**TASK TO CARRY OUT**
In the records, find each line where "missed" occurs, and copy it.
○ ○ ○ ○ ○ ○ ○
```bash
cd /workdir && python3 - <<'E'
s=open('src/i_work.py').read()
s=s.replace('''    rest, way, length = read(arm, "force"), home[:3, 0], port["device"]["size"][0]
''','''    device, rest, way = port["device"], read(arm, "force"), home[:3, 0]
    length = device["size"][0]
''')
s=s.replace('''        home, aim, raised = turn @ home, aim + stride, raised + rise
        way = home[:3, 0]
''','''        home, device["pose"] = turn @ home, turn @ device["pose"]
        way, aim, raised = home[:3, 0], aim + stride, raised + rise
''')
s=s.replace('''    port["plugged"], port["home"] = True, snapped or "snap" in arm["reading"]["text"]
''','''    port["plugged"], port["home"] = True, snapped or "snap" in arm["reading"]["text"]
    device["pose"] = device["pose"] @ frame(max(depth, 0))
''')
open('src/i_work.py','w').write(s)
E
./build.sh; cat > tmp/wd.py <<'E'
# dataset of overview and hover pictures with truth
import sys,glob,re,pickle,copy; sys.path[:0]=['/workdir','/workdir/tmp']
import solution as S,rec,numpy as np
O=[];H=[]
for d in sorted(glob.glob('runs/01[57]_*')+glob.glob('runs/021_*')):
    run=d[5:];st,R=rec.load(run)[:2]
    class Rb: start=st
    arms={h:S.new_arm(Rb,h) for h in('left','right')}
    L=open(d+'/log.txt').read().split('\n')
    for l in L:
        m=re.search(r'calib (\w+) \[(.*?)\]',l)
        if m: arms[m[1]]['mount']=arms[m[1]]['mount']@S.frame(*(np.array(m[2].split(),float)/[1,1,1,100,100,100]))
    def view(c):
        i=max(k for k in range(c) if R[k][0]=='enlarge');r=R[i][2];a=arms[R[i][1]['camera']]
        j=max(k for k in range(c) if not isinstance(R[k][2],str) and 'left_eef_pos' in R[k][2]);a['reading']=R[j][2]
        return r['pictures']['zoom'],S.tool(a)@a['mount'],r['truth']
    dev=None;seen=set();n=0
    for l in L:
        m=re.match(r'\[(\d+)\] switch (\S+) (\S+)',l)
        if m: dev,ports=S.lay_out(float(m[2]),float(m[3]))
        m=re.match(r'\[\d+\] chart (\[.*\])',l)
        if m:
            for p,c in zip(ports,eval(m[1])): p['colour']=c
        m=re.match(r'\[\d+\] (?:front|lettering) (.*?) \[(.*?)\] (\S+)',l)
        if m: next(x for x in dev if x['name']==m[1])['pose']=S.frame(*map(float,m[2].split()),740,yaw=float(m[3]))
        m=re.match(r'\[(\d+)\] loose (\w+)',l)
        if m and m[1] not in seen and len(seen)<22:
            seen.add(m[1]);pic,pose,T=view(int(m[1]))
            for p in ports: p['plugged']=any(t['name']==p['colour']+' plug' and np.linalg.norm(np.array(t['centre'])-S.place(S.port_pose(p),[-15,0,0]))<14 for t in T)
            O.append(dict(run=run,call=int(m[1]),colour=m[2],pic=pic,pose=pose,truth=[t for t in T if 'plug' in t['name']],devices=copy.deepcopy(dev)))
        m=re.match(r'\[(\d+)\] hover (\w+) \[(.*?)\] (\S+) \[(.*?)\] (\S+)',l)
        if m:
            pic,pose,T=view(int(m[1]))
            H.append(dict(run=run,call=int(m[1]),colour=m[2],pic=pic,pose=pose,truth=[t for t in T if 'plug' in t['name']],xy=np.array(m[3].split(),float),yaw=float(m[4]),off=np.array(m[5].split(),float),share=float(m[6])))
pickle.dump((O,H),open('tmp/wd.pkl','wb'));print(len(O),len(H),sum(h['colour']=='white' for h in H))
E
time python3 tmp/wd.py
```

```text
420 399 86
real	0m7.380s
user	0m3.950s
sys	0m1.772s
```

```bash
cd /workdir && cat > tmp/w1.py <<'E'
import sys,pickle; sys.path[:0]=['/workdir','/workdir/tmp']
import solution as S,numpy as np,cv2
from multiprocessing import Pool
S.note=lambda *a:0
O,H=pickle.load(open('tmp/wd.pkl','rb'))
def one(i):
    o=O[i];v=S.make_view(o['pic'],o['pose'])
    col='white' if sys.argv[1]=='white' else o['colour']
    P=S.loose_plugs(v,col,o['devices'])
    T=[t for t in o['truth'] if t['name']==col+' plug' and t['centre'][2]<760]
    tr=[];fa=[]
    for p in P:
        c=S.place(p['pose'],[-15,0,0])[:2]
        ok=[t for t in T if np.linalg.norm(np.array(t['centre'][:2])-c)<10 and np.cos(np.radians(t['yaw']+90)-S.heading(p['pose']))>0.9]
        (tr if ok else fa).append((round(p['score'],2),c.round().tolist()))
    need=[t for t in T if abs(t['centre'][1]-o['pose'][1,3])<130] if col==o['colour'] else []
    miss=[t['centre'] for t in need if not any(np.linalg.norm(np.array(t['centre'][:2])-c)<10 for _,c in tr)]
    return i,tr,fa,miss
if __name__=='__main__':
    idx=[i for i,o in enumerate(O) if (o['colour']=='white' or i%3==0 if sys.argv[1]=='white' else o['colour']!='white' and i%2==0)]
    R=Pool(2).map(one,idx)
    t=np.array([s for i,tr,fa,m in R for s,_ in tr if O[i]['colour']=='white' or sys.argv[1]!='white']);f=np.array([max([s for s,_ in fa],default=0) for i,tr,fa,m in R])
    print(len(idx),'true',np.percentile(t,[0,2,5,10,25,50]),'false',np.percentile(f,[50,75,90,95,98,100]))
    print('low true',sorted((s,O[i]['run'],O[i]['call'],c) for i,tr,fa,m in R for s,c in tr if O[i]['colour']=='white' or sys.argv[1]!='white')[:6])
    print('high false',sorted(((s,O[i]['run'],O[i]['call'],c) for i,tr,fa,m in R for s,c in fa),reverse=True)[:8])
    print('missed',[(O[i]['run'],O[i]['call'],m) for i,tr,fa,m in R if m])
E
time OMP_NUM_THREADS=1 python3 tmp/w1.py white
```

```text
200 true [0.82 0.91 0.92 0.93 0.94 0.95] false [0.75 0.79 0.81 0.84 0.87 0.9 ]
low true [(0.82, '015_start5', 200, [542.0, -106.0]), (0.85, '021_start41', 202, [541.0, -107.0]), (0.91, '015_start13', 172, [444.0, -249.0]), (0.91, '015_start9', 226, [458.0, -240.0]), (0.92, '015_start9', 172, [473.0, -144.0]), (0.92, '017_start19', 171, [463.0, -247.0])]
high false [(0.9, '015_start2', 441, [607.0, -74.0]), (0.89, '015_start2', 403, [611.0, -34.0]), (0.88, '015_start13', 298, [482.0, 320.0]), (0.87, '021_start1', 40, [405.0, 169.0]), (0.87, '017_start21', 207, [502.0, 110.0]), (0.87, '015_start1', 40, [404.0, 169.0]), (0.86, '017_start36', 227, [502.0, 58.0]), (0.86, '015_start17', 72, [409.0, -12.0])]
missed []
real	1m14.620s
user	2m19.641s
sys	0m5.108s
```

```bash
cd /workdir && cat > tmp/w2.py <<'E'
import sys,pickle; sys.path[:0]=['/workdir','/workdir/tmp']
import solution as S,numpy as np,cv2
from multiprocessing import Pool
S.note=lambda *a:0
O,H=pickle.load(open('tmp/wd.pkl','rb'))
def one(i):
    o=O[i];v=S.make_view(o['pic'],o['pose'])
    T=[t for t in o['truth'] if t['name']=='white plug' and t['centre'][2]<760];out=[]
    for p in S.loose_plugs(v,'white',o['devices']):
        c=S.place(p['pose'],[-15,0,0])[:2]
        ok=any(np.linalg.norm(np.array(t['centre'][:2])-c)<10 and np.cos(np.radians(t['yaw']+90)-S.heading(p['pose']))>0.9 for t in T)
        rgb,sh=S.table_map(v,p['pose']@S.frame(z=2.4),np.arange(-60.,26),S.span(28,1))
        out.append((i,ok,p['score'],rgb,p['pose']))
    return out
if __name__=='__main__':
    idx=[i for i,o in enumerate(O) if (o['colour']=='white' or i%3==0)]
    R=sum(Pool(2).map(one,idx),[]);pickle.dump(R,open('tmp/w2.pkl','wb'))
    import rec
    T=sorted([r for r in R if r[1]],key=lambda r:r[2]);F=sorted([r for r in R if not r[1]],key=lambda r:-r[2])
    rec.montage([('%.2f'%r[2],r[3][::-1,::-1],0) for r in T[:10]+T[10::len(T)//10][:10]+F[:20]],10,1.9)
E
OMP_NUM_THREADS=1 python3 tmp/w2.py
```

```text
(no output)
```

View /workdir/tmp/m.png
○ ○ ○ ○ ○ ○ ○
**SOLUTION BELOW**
    print('missed',[(O[i]['run'],O[i]['call'],m) for i,tr,fa,m in R if m])
missed []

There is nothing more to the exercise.